Соловей-птица на долинушке сидит,
Горьку ягоду калинушку клюёт.
Мил по горенке похаживает,
КаленУ стрелУ заряживает,
КаленОй стреле приказывает:
Ты лети, лети, калИнова стрела, и т. д. ([4б], ? 71).

Здесь всё особенное. Стрела калиновая, потому что она калёная (то ли калёная, потому что калиновая). Соловей по той же причине сидит там, где, и питается тем, что ему подсказывает звучание стиха, а не здравый смысл или наука орнитология.

Да, мы такие. Смыслы наводятся словом. Бродский, который приобщился к школе Хлебникова через Цветаеву, называл это саморазвитием речи. У нашего прославленного современника была короткая попытка прорваться и непосредственно к органическому слою ("Пришел сон из семи сёл"), да нехватило сроку. Как справедливо заметил тот же Солженицын, "поживи Бродский в ссылке подольше..." Это симпатичное сожаление напомнило мне известную шутку (шутку ли?) Бориса Слуцкого, сказавшего по прочтении стихов талантливого А.К.: "Хоть бы у него умер кто-нибудь...".

Спросят: при чем тут авторская песня?

А давайте вдумаемся вместе.
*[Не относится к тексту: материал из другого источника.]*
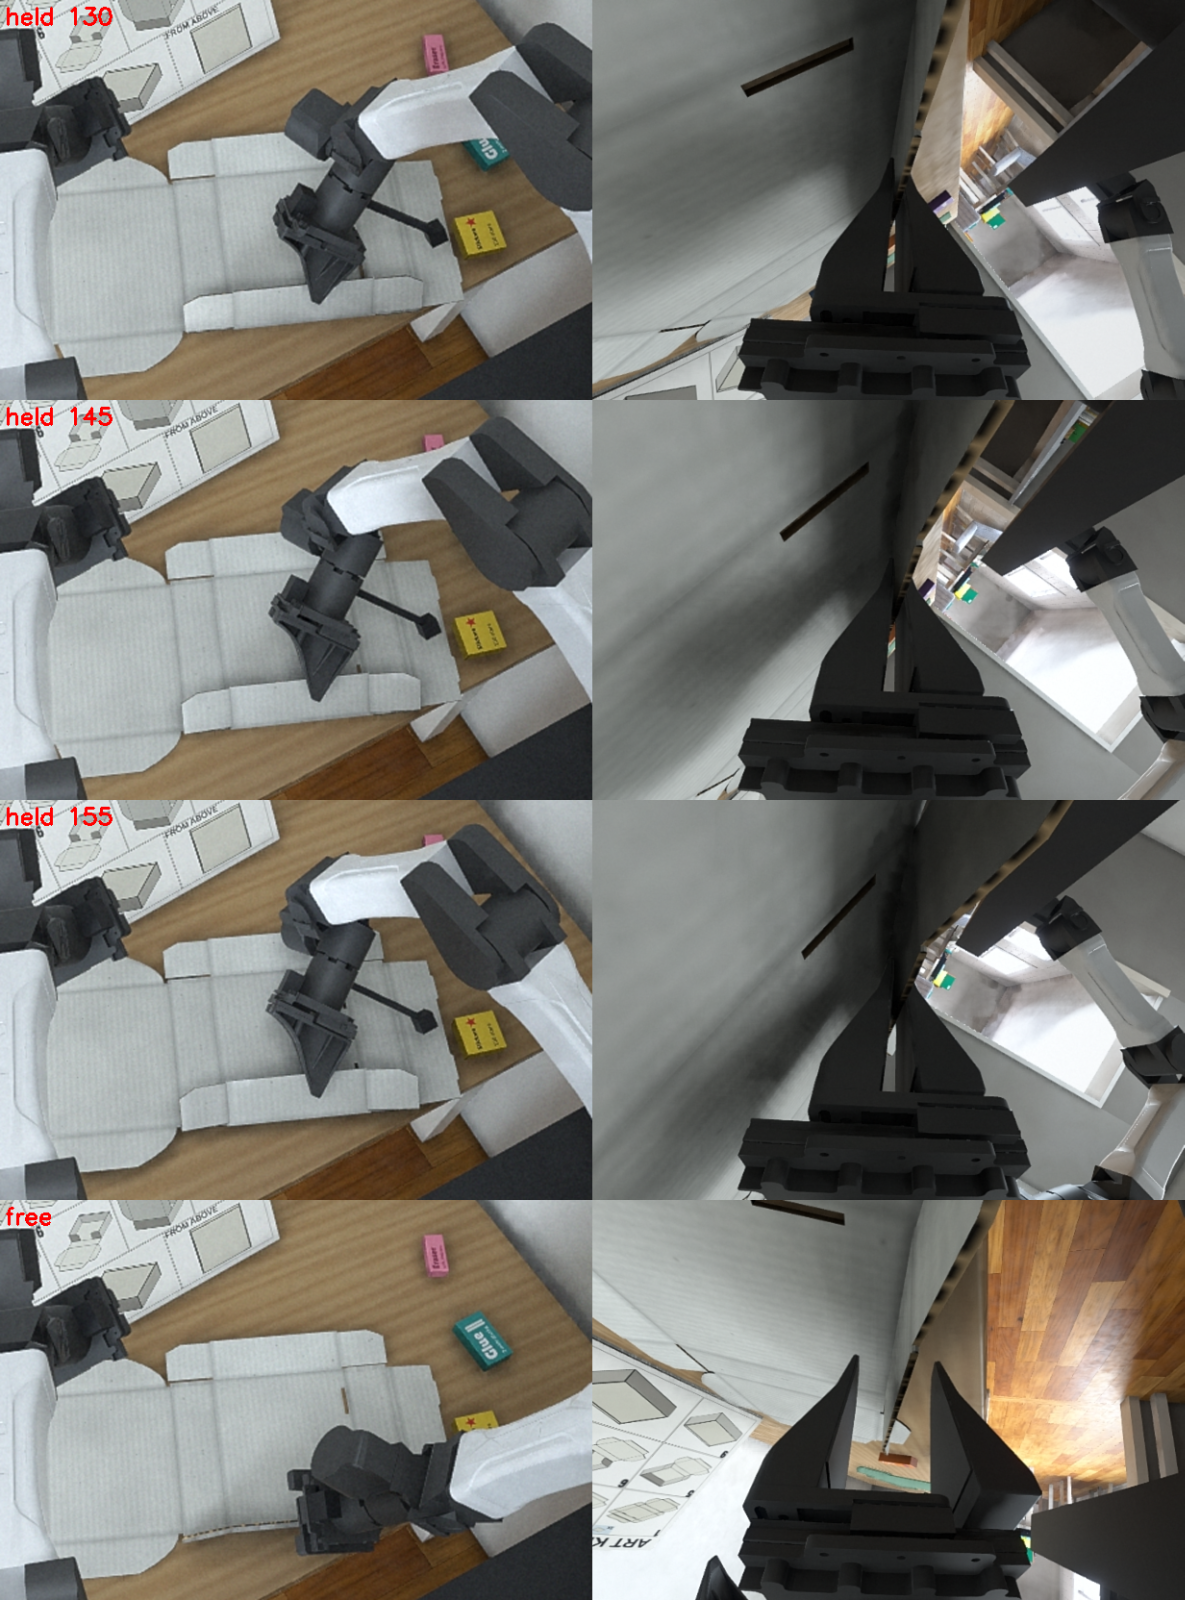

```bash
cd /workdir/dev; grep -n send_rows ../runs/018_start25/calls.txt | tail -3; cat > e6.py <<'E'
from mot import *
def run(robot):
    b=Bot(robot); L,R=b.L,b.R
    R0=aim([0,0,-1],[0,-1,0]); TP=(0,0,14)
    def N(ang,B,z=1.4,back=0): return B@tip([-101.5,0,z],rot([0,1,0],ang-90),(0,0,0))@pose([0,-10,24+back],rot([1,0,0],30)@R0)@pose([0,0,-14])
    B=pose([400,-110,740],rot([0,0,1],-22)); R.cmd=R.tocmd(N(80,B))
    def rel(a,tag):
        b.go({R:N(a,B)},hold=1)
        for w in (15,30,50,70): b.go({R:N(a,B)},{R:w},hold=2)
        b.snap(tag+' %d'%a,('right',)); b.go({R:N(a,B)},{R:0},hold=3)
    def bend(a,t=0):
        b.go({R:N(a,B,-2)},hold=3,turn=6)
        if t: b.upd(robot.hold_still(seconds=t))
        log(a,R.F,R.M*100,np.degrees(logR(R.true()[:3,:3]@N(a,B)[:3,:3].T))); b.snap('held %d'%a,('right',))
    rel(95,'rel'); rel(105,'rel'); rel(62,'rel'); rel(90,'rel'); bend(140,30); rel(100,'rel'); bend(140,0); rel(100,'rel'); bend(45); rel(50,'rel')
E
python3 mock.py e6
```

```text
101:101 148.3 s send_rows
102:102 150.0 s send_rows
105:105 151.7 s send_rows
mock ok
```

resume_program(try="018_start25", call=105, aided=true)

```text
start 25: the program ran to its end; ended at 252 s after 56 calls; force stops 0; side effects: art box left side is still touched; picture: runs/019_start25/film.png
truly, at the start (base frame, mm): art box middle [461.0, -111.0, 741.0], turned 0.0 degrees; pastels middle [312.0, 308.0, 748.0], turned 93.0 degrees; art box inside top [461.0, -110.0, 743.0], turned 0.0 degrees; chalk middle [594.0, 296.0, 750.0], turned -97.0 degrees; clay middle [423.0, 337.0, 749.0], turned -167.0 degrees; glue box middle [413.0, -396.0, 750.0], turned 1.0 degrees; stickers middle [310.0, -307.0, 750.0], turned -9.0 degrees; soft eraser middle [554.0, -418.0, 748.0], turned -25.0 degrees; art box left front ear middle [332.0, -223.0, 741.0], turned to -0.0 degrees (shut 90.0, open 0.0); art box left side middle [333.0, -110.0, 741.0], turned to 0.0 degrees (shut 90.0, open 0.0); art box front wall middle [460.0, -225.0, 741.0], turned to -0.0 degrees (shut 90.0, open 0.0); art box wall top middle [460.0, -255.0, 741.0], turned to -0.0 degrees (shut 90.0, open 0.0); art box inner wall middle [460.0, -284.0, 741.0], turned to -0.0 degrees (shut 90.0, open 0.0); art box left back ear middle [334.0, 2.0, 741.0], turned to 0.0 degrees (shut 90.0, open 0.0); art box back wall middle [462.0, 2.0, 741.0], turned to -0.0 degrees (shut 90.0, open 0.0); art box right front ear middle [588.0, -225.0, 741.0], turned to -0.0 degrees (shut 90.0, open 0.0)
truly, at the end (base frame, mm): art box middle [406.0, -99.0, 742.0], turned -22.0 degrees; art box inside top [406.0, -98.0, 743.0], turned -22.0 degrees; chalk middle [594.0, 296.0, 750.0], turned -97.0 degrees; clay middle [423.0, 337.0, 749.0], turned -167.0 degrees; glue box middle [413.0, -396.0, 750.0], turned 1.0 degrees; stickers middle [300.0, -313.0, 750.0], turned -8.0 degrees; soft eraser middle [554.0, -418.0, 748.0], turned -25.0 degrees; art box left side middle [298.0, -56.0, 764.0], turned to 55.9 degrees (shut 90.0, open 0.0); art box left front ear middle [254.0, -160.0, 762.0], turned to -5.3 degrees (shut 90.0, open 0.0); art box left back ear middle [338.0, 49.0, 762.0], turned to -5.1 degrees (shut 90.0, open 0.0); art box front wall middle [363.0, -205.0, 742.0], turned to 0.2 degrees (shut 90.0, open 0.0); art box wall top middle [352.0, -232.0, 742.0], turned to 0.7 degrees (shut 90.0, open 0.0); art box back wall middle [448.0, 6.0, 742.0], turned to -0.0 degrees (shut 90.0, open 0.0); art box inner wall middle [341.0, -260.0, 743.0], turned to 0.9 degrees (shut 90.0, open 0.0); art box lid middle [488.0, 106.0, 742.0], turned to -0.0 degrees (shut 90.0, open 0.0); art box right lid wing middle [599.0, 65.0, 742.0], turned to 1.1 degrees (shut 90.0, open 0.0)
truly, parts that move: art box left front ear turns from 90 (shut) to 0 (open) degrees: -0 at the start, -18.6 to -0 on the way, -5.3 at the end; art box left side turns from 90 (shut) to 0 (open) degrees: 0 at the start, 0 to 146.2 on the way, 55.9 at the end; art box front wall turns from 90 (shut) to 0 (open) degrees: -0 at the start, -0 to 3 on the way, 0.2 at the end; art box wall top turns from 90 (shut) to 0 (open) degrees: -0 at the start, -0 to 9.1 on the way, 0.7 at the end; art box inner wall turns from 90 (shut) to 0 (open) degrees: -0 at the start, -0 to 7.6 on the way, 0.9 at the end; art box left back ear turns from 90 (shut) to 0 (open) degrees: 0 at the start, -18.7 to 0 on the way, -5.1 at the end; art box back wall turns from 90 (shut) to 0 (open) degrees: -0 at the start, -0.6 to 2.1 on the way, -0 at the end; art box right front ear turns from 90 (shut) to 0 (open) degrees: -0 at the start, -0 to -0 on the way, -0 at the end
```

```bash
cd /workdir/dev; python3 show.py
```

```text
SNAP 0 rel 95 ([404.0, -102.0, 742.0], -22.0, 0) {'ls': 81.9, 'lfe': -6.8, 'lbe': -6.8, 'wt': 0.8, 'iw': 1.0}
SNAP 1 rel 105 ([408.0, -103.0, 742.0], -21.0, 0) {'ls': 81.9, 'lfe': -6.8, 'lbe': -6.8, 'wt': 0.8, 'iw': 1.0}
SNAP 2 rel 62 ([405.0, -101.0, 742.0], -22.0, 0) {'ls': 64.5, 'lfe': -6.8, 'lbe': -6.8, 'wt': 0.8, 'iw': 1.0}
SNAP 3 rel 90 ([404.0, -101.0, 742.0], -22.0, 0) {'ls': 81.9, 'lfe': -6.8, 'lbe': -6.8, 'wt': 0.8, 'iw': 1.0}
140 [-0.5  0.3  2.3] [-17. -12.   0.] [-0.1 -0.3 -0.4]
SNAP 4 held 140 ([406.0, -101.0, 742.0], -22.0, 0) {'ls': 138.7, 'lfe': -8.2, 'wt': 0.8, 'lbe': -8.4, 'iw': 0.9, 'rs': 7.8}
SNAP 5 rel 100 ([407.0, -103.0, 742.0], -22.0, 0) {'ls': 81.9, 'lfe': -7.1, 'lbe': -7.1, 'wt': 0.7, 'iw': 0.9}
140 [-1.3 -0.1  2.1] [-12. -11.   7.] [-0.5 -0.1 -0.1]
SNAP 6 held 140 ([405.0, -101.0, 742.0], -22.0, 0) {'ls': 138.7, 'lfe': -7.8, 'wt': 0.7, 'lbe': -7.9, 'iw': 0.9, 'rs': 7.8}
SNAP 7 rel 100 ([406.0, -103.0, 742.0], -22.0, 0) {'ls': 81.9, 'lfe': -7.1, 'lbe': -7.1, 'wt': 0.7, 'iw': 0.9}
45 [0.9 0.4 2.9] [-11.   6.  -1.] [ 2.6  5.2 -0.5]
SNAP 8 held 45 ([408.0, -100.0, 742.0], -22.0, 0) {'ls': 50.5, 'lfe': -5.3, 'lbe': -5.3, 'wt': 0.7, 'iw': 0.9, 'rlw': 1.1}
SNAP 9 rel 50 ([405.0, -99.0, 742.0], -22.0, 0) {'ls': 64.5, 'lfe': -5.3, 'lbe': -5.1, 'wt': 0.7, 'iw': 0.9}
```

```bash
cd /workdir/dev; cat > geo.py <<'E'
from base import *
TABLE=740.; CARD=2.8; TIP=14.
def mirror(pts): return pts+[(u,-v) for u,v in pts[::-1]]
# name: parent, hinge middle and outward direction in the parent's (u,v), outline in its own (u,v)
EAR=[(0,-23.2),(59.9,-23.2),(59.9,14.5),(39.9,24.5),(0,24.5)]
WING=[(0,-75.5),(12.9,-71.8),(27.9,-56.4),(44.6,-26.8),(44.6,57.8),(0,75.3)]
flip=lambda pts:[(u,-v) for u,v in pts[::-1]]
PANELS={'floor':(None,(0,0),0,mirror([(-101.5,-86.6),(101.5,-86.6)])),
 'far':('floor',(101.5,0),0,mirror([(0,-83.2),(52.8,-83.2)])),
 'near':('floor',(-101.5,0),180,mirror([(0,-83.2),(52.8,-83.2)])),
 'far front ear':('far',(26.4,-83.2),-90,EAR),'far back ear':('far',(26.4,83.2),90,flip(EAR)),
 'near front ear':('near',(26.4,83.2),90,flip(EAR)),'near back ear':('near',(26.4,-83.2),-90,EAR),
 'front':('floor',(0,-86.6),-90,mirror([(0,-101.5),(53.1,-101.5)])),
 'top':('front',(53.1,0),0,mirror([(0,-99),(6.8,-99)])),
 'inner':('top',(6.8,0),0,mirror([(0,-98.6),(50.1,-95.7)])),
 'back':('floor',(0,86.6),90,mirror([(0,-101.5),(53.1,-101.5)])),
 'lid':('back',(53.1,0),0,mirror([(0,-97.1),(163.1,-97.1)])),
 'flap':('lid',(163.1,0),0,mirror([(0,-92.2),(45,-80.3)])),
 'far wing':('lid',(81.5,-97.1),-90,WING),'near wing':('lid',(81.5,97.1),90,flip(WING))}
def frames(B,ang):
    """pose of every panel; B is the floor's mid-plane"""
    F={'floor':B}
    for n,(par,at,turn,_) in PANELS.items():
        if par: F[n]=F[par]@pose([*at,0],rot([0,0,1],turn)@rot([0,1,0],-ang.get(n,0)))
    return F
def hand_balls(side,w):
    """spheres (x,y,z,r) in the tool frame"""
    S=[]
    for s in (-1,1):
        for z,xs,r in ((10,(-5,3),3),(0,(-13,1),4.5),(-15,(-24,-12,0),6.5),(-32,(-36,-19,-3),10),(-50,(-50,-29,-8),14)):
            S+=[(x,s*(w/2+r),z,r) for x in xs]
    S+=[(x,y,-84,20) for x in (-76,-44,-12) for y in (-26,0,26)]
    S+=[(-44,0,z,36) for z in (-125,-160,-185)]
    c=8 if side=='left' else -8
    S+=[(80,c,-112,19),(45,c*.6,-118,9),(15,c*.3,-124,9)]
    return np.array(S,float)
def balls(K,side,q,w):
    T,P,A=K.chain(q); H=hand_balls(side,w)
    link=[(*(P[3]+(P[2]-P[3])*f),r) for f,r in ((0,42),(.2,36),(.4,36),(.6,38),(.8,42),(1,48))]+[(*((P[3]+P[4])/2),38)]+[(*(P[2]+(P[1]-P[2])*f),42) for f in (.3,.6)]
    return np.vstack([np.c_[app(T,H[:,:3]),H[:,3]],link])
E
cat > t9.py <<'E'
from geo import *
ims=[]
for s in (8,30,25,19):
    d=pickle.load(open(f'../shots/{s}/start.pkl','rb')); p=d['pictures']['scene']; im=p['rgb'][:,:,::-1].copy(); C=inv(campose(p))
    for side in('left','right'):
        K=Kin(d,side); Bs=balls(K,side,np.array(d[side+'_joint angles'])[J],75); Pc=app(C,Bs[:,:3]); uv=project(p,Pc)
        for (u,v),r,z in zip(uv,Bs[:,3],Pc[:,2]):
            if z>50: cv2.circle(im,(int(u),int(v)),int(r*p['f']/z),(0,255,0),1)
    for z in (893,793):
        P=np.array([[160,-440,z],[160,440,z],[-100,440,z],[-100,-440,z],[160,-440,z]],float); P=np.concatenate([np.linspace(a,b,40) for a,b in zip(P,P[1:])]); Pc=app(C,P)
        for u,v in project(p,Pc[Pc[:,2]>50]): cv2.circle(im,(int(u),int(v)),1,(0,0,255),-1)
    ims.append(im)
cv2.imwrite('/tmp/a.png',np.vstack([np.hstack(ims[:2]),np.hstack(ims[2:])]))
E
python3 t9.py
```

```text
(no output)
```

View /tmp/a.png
У всякого растения, от малого побега до спелого гиганта, есть конус нарастания, иначе называемый конусом роста, - место, где родится будущее. Так и у русской поэзии. Не в глум же ей расти, не квакать по-диджейски. Заёмные верлибры тоже на конус не тянут. Рост там, где его обозначил Пушкин. Следовательно, там и наше место.

Я упомянул бардовские песни на стихи Цветаевой, но они лишь малый эпизод постижения нашим жанром самородной русской культуры, поэтической и музыкальной. Первый импульс был действительно дан безвременно ушедшим Дмитрием Покровским, а началом явилась небольшая серия песен Сергея Никитина на исторические стихи Давида Самойлова и на "Илью" Олега Чухонцева. Продолжения ждали долго, наконец дождались. Нынешний разворот окрыляет. Чем он обернется?

А сестер Федоровых бардам надо слушать. Не красного же словца ради Дмитрий Покровский поставил их вровень с битлами. Кому он этим сравнением польстил, покажет время.